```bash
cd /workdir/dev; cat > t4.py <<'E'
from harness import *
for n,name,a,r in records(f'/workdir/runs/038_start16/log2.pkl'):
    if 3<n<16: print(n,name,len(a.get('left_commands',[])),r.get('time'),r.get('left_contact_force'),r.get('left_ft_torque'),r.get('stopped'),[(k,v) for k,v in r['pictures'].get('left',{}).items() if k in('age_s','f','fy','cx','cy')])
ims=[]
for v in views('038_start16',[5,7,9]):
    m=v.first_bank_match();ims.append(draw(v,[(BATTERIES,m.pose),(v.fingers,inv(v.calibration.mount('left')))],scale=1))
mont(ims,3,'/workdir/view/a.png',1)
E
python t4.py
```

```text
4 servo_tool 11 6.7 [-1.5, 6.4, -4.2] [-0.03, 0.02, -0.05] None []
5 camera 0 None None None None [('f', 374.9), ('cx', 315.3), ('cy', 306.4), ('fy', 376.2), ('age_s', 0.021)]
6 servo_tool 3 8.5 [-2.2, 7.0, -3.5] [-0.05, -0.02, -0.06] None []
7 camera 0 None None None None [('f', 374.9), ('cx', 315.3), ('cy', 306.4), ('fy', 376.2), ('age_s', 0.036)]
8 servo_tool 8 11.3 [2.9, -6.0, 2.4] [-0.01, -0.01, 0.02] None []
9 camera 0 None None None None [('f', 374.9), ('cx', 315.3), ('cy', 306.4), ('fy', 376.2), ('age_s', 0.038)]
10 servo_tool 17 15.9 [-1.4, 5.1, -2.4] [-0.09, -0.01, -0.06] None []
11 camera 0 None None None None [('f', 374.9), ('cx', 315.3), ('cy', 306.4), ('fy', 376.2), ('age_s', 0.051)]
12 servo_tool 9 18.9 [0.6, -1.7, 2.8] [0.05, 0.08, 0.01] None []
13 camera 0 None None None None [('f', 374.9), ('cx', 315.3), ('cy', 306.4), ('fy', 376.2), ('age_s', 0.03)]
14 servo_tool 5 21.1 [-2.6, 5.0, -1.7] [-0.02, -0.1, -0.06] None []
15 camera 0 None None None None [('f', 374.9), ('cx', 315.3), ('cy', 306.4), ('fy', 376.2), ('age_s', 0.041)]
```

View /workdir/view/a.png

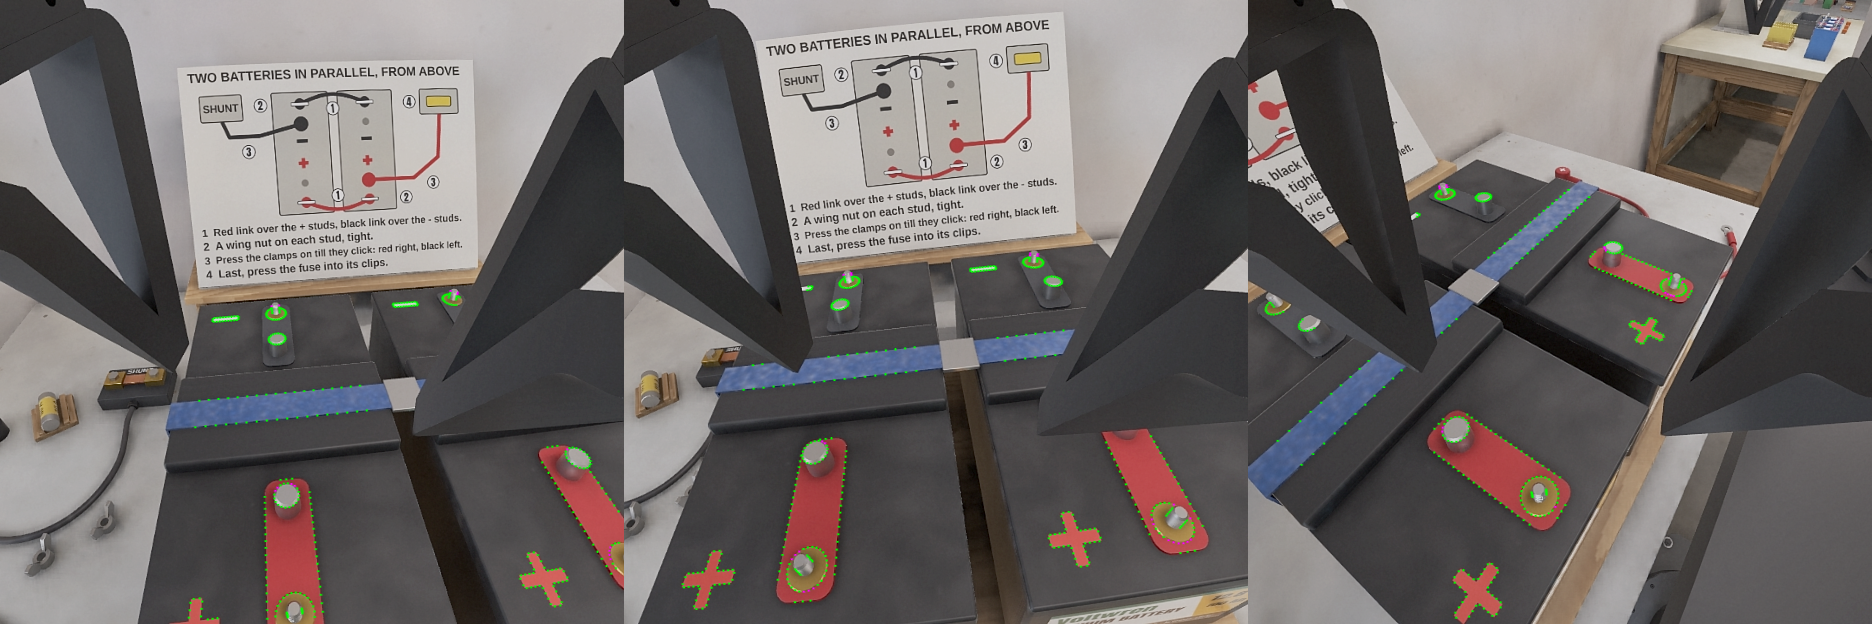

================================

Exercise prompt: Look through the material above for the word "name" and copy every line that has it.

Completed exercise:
for n,name,a,r in records(f'/workdir/runs/038_start16/log2.pkl'):
    if 3<n<16: print(n,name,len(a.get('left_commands',[])),r.get('time'),r.get('left_contact_force'),r.get('left_ft_torque'),r.get('stopped'),[(k,v) for k,v in r['pictures'].get('left',{}).items() if k in('age_s','f','fy','cx','cy')])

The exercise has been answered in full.